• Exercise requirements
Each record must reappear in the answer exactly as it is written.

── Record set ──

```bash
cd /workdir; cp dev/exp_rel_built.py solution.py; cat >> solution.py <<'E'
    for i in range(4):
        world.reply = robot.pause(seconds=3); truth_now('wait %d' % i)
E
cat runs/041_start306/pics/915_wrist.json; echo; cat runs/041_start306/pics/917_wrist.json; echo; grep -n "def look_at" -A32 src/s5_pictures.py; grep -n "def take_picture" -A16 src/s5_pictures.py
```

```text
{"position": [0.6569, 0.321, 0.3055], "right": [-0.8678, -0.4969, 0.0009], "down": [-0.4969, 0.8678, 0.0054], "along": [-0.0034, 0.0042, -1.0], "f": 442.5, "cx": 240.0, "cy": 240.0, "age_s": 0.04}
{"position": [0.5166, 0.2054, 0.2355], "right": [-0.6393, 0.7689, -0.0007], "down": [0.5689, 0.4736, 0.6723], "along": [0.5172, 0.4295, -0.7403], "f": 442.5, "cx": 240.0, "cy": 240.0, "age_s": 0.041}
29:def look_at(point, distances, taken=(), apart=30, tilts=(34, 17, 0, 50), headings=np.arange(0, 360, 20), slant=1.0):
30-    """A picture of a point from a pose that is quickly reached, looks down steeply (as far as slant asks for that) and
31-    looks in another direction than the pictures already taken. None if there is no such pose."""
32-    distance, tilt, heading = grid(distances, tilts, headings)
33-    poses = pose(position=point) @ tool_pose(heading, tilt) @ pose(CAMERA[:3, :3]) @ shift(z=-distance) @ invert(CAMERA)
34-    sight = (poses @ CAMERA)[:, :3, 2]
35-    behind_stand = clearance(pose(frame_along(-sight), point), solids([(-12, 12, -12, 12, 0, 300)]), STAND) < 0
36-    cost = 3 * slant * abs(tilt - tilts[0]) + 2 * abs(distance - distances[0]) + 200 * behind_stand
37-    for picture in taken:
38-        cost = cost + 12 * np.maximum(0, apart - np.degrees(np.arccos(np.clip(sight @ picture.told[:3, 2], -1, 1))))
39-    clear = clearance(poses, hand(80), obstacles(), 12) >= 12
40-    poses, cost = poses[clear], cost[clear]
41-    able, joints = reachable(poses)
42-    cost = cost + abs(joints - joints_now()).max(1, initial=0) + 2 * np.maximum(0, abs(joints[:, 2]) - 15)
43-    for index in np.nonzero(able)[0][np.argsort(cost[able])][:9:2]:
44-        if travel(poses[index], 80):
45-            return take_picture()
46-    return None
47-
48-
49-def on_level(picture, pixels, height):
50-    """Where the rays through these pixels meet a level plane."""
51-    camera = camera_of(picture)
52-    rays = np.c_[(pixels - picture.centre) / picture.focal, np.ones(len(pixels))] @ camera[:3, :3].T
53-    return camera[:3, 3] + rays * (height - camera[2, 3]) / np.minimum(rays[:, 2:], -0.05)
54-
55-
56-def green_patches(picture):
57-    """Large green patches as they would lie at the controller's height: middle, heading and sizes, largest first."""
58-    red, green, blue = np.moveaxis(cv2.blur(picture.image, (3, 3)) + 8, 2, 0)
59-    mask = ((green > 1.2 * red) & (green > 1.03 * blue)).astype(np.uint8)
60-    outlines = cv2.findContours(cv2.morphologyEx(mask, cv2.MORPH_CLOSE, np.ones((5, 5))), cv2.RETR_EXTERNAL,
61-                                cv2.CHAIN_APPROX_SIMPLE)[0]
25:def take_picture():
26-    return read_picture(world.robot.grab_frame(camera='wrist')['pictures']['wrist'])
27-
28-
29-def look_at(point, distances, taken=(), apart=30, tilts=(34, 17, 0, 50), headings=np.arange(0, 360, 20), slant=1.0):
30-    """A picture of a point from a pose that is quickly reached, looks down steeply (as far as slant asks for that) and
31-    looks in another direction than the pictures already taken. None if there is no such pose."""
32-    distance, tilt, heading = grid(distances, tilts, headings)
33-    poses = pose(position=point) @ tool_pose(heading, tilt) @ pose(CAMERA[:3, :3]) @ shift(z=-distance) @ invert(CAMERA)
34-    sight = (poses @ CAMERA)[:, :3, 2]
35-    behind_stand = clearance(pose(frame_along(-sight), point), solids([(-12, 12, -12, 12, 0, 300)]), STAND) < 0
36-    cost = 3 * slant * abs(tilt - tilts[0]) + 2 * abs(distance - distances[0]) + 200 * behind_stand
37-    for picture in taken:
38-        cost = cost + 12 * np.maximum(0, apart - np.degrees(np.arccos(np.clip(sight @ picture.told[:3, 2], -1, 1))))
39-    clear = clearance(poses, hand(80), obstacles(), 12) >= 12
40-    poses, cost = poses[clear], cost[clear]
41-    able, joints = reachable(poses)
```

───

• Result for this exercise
```bash
cd /workdir; cp dev/exp_rel_built.py solution.py; cat >> solution.py <<'E'
    for i in range(4):
        world.reply = robot.pause(seconds=3); truth_now('wait %d' % i)
E
cat runs/041_start306/pics/915_wrist.json; echo; cat runs/041_start306/pics/917_wrist.json; echo; grep -n "def look_at" -A32 src/s5_pictures.py; grep -n "def take_picture" -A16 src/s5_pictures.py
```

```text
{"position": [0.6569, 0.321, 0.3055], "right": [-0.8678, -0.4969, 0.0009], "down": [-0.4969, 0.8678, 0.0054], "along": [-0.0034, 0.0042, -1.0], "f": 442.5, "cx": 240.0, "cy": 240.0, "age_s": 0.04}
{"position": [0.5166, 0.2054, 0.2355], "right": [-0.6393, 0.7689, -0.0007], "down": [0.5689, 0.4736, 0.6723], "along": [0.5172, 0.4295, -0.7403], "f": 442.5, "cx": 240.0, "cy": 240.0, "age_s": 0.041}
29:def look_at(point, distances, taken=(), apart=30, tilts=(34, 17, 0, 50), headings=np.arange(0, 360, 20), slant=1.0):
30-    """A picture of a point from a pose that is quickly reached, looks down steeply (as far as slant asks for that) and
31-    looks in another direction than the pictures already taken. None if there is no such pose."""
32-    distance, tilt, heading = grid(distances, tilts, headings)
33-    poses = pose(position=point) @ tool_pose(heading, tilt) @ pose(CAMERA[:3, :3]) @ shift(z=-distance) @ invert(CAMERA)
34-    sight = (poses @ CAMERA)[:, :3, 2]
35-    behind_stand = clearance(pose(frame_along(-sight), point), solids([(-12, 12, -12, 12, 0, 300)]), STAND) < 0
36-    cost = 3 * slant * abs(tilt - tilts[0]) + 2 * abs(distance - distances[0]) + 200 * behind_stand
37-    for picture in taken:
38-        cost = cost + 12 * np.maximum(0, apart - np.degrees(np.arccos(np.clip(sight @ picture.told[:3, 2], -1, 1))))
39-    clear = clearance(poses, hand(80), obstacles(), 12) >= 12
40-    poses, cost = poses[clear], cost[clear]
41-    able, joints = reachable(poses)
42-    cost = cost + abs(joints - joints_now()).max(1, initial=0) + 2 * np.maximum(0, abs(joints[:, 2]) - 15)
43-    for index in np.nonzero(able)[0][np.argsort(cost[able])][:9:2]:
44-        if travel(poses[index], 80):
45-            return take_picture()
46-    return None
47-
48-
49-def on_level(picture, pixels, height):
50-    """Where the rays through these pixels meet a level plane."""
51-    camera = camera_of(picture)
52-    rays = np.c_[(pixels - picture.centre) / picture.focal, np.ones(len(pixels))] @ camera[:3, :3].T
53-    return camera[:3, 3] + rays * (height - camera[2, 3]) / np.minimum(rays[:, 2:], -0.05)
54-
55-
56-def green_patches(picture):
57-    """Large green patches as they would lie at the controller's height: middle, heading and sizes, largest first."""
58-    red, green, blue = np.moveaxis(cv2.blur(picture.image, (3, 3)) + 8, 2, 0)
59-    mask = ((green > 1.2 * red) & (green > 1.03 * blue)).astype(np.uint8)
60-    outlines = cv2.findContours(cv2.morphologyEx(mask, cv2.MORPH_CLOSE, np.ones((5, 5))), cv2.RETR_EXTERNAL,
61-                                cv2.CHAIN_APPROX_SIMPLE)[0]
25:def take_picture():
26-    return read_picture(world.robot.grab_frame(camera='wrist')['pictures']['wrist'])
27-
28-
29-def look_at(point, distances, taken=(), apart=30, tilts=(34, 17, 0, 50), headings=np.arange(0, 360, 20), slant=1.0):
30-    """A picture of a point from a pose that is quickly reached, looks down steeply (as far as slant asks for that) and
31-    looks in another direction than the pictures already taken. None if there is no such pose."""
32-    distance, tilt, heading = grid(distances, tilts, headings)
33-    poses = pose(position=point) @ tool_pose(heading, tilt) @ pose(CAMERA[:3, :3]) @ shift(z=-distance) @ invert(CAMERA)
34-    sight = (poses @ CAMERA)[:, :3, 2]
35-    behind_stand = clearance(pose(frame_along(-sight), point), solids([(-12, 12, -12, 12, 0, 300)]), STAND) < 0
36-    cost = 3 * slant * abs(tilt - tilts[0]) + 2 * abs(distance - distances[0]) + 200 * behind_stand
37-    for picture in taken:
38-        cost = cost + 12 * np.maximum(0, apart - np.degrees(np.arccos(np.clip(sight @ picture.told[:3, 2], -1, 1))))
39-    clear = clearance(poses, hand(80), obstacles(), 12) >= 12
40-    poses, cost = poses[clear], cost[clear]
41-    able, joints = reachable(poses)
```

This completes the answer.